Князь недовольно поморщился и отвесил дурачку легонькую затрещину. Мирошка подпрыгнул, звякнул колпаком и бросил в сторону Яромира хитрющий взгляд. Они с оборотнем какой-то миг смотрели друг другу в лицо, а потом одновременно осклабились в одинаковых ухмылках. Иван непонимающе переводил глаза с одного на другого.
Челядь, прибывшую с поездом, отправили в людскую – им угощение выставили там. А вот знатных гостей – в гридницу, на торжественный пир.
Роскошная гридница у князя владимирского – столбы расписные, потолок золоченый, во главе стола княжеский трон стоит на трех ступенях, атласным ковром выстеленных. Все кругом каменьями самоцветными украшено, на стенах иконы висят в рамах драгоценных, с икон святые лики глядят, благодатью Божией осеняют.
Лепота!
Войдя, Иван уселся в конец стола, на самое последнее место. Князь Всеволод, уже успевший пристроить венценосное седалище на трон, вновь криво усмехнулся, махнул рукой и негромко крикнул:
– Выше садись, друже, выше!
Вот теперь княжич с готовностью пересел на место почетное – теперь можно, теперь вежество соблюдено. Куда хуже, коли наоборот случится – сядешь рядом с хозяином, а тот сгонит, велит другому место уступить. Вот уж когда стыда не оберешься!
Перед гостями выставили богатые яства и пития, но есть никто не начинал – ждали, пока вкусит сам хозяин пира. Княжий священник Леонтий восславил Отца и Сына, и Духа Святого, затем принес хвалу Богородице, преломил освященный хлеб и поднес его Всеволоду. Тот с важным видом отломил кусочек – совсем крохотный, чуть более одной крошки, степенно прожевал его, кивнул и провозгласил:
– Слава тебе, Господи, за угощение твое! Дай Бог нам есть и пить во славу Божию, не объедаться, не упиваться!

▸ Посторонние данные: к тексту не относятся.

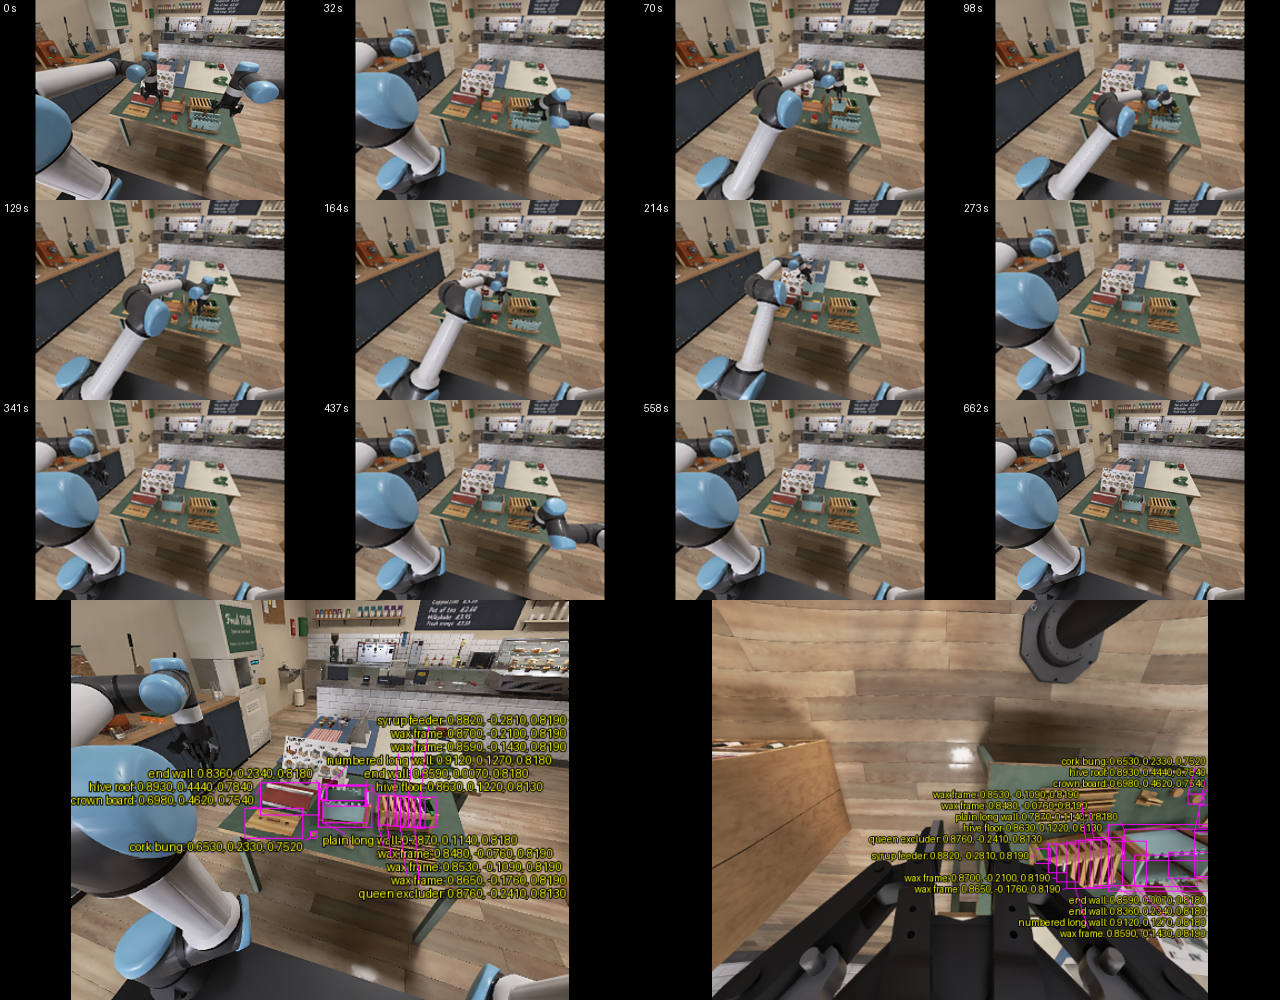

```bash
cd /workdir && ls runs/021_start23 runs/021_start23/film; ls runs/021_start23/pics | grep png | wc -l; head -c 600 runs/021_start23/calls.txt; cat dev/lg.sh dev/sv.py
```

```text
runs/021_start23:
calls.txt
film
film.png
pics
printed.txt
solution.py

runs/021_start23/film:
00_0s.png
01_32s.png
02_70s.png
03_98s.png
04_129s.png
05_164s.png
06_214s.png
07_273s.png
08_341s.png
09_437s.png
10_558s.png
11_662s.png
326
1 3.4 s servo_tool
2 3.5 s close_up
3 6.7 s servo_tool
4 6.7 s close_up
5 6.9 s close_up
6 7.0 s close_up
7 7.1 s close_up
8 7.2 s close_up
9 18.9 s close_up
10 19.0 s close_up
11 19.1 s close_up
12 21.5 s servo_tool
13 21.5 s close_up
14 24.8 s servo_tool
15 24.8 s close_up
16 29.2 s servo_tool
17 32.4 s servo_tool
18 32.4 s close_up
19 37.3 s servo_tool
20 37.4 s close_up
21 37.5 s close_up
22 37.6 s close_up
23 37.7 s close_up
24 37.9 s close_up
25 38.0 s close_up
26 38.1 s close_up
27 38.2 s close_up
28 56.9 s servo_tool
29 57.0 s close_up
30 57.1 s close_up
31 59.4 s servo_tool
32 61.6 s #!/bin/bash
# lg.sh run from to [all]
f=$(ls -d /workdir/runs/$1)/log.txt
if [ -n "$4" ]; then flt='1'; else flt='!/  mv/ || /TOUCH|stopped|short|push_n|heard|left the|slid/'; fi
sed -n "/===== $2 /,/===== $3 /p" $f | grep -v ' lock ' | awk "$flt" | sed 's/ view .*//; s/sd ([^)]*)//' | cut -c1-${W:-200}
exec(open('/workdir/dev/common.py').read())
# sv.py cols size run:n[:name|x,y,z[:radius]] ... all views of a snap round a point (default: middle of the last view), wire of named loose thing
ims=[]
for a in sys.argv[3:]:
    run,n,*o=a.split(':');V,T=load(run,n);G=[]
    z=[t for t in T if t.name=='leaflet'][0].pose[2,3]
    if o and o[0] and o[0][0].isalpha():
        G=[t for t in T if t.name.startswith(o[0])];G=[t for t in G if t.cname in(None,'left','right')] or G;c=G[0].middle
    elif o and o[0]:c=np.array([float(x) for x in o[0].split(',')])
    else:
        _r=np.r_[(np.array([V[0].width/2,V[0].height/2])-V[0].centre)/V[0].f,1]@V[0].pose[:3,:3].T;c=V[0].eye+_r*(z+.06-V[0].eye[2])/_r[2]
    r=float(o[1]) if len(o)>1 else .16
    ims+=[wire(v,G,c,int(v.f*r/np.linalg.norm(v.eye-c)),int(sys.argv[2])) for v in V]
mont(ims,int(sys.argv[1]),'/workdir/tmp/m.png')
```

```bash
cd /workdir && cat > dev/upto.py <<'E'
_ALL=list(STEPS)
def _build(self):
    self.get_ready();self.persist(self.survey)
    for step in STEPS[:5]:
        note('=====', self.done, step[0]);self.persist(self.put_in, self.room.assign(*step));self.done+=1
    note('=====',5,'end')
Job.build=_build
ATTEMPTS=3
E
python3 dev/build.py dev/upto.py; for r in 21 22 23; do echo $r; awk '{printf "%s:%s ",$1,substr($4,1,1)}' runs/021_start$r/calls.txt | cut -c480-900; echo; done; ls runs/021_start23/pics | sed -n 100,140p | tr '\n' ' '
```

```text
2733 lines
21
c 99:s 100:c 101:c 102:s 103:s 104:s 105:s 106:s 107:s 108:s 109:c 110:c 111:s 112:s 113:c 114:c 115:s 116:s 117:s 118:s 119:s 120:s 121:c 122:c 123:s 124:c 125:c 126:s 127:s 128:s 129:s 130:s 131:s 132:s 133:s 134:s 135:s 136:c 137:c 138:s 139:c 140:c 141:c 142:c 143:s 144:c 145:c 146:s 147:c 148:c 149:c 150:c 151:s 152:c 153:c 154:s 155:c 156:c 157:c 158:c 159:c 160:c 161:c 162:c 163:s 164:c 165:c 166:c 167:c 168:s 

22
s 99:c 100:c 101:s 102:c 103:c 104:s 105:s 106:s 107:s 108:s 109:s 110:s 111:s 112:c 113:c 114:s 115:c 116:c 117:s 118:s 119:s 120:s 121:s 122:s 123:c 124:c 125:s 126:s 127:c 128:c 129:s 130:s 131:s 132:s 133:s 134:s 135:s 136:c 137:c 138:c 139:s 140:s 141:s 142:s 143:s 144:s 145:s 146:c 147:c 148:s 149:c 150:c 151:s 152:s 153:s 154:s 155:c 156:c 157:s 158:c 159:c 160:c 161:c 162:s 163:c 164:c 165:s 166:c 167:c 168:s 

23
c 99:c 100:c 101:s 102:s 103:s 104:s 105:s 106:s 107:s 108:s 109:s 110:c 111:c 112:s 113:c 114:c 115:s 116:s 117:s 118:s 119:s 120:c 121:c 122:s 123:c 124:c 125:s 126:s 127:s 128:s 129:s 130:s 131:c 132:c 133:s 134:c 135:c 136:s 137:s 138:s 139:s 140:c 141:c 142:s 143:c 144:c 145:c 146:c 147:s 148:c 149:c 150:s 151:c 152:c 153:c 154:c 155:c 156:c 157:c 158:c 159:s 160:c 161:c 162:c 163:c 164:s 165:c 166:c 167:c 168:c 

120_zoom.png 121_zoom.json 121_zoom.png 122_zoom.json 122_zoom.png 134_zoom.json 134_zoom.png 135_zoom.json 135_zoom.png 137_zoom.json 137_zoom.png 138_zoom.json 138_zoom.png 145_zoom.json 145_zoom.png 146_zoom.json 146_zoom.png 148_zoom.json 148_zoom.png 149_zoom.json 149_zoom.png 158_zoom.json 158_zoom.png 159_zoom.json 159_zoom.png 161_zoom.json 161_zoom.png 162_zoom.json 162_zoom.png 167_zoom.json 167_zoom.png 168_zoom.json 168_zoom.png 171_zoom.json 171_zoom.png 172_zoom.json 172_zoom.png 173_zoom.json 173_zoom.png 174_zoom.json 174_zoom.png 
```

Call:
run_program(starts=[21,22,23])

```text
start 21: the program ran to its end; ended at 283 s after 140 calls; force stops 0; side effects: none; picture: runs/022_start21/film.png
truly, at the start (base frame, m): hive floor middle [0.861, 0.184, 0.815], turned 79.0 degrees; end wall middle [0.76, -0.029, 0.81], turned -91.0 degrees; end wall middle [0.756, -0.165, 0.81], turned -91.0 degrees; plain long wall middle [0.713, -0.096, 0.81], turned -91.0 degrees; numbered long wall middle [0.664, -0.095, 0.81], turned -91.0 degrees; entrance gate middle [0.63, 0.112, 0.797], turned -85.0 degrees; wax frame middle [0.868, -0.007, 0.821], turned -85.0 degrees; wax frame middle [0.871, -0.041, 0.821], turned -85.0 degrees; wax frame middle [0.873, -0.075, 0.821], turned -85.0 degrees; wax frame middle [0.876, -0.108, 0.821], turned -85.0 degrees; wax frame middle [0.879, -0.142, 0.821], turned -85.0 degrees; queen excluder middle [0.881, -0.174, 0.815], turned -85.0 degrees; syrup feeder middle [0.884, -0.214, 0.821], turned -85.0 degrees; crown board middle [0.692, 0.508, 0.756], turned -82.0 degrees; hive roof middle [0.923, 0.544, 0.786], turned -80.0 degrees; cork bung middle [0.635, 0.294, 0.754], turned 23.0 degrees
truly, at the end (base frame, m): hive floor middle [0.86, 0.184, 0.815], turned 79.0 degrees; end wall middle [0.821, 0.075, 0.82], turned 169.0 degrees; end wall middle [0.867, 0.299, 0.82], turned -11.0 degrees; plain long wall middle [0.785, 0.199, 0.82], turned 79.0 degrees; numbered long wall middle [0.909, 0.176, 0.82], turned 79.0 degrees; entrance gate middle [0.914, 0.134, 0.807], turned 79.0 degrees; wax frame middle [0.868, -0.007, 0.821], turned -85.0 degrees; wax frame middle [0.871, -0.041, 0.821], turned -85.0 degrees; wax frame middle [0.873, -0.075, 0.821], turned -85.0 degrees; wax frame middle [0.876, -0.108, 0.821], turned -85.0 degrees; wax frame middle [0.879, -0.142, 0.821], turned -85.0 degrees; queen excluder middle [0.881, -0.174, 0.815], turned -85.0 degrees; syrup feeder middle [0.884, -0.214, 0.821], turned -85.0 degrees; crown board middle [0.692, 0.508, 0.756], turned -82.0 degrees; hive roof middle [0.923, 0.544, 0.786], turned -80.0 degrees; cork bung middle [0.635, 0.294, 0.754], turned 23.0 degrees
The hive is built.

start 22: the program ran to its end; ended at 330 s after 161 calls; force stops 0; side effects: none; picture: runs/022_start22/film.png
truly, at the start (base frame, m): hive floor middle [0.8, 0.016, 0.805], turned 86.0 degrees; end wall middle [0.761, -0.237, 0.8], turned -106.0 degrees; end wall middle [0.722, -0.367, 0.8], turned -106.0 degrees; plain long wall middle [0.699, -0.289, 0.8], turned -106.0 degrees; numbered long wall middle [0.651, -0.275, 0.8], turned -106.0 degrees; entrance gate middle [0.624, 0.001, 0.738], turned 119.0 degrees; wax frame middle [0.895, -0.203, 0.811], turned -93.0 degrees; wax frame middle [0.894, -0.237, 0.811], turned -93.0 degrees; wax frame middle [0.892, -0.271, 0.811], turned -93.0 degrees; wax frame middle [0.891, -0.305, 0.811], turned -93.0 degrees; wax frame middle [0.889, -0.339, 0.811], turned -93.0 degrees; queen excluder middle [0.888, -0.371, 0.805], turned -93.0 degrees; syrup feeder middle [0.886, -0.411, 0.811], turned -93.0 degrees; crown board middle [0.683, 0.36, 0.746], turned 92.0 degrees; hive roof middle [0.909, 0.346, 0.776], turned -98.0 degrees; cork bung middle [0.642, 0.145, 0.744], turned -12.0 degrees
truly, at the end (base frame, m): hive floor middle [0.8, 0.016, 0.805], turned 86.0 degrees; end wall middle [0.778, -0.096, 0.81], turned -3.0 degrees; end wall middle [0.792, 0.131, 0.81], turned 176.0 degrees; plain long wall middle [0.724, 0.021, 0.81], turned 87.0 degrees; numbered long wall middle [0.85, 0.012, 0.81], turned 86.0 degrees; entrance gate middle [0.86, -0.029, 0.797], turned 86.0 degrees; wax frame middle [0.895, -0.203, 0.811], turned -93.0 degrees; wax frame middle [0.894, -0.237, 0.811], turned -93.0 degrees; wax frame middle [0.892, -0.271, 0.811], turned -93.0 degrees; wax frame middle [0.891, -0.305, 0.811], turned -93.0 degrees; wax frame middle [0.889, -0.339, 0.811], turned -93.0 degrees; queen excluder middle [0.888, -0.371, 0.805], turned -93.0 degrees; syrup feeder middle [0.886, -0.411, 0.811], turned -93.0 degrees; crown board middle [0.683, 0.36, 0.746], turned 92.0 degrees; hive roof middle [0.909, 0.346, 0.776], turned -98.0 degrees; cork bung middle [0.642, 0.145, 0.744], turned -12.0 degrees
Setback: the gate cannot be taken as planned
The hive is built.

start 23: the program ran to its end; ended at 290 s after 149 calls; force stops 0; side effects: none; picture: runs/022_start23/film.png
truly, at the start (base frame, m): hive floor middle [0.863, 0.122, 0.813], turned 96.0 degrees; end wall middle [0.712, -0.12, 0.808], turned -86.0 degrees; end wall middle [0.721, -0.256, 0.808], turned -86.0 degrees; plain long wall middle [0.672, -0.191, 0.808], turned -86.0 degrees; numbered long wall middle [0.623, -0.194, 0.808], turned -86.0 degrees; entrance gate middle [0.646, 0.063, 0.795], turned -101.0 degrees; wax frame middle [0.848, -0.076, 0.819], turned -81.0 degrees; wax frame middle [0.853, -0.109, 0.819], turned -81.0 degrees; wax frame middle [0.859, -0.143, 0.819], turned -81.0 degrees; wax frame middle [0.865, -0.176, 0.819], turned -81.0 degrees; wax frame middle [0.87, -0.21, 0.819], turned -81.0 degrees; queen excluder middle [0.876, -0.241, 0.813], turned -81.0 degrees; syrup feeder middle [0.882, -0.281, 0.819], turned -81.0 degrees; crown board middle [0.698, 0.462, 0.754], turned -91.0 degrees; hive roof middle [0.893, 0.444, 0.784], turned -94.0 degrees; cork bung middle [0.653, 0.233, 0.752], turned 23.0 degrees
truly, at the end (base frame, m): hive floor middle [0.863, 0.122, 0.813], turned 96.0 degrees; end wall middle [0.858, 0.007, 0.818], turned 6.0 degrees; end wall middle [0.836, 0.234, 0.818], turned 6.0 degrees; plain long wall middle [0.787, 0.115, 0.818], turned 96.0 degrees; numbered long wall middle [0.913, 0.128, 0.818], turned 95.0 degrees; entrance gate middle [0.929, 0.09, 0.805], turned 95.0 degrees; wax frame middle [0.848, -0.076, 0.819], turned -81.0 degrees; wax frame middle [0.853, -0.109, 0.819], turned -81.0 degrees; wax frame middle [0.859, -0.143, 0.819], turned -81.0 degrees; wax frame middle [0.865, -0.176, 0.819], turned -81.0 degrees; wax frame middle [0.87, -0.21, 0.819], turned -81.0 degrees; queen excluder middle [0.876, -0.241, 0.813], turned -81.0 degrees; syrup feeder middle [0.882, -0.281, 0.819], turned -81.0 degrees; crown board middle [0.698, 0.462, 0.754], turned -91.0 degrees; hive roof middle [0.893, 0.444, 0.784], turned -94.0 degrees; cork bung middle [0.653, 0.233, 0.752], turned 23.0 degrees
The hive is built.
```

Действительно, божья помощь здесь бы совсем не помешала. Пир начался жареными лебедями и заморской птицей – павлином. За ними последовали кулебяки, курники, пироги с мясом и с сыром, блины, пирожки и оладьи. Челядь без устали разносила многочисленные корцы и кубки с медами: вишневым, можжевеловым и черемховым.
Затем на столы поставили разные студни, журавлей с пряностями, кочетов с имбирем, куриц с заранее извлеченными костями, уток с огурцами. Похлебки и уха трех видов: белая, черная и шафранная. За ухой последовали рябчики со сливами, гуси с пшеном, тетерки с шафраном. Дичь по большей части вся местная, а вот пряности – привозные, закупленные у заморских купцов.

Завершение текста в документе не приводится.